One hundred million smallholder farmers in India and 500M across the world face a number of challenges toward achieving food and income security, which are increasingly exacerbated by climate change. Unpredictable rains, increasing temperatures and drought make farming less profitable, eventually net-negative if not mitigated. Many interventions have been developed to alleviate smallholder poverty, but most offer only incremental income increases. Kheyti designs and deploys a bold solution that increases smallholder income at unprecedented, significant rates that ensures long term resilience rather than short-term income generation. Kheyti’s work is designed to create a path out of poverty by deploying high tech greenhouses (often taken for granted in developed countries), to India’s smallholder farmers.
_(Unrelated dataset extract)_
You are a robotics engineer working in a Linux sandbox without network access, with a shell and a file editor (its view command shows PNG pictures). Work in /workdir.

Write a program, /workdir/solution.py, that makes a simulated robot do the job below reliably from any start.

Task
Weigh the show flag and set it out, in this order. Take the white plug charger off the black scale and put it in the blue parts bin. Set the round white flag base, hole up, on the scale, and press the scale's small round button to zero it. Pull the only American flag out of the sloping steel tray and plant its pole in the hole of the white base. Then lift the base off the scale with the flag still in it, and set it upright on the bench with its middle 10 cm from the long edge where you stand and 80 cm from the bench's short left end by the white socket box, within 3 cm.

The greenhouses (with farm services) are a bold idea that brings sweeping change - they TRIPLE farming income with little effort while enabling farmers to learn new agriculture skills and mitigate climate change in the long term. Kheyti’s dream is to restore dignity in the profession of farming for smallholders.
About the presenter
Sathya Raghu is the Co-founder and President of Kheyti and CosmosGreen, startups working to help small and marginal farmers rise out of poverty. He is a CA-turned-farmer and agri-entrepreneur. Sathya is a 2014 Acumen Fellow, a 2016 Aspen New Voices Fellow, and 2018 Rainer Arnhold Fellow. More information about Sathya is available at https://www.sathyaraghu.com/my-world/
About the seminar series
The "Perspectives in International Development Seminar Series" is co-sponsored by the Department of Global Development, the Department of Natural Resources and the Environment, the Charles H. Dyson School of Applied Economics and Management, and the School of Integrative Plant Science as part of courses IARD 6960, NTRES 6960, PLSCS 6960 and AEM 6960. For additional questions, contact course teaching assistant Khusel Avirmed at ta346@cornell.edu.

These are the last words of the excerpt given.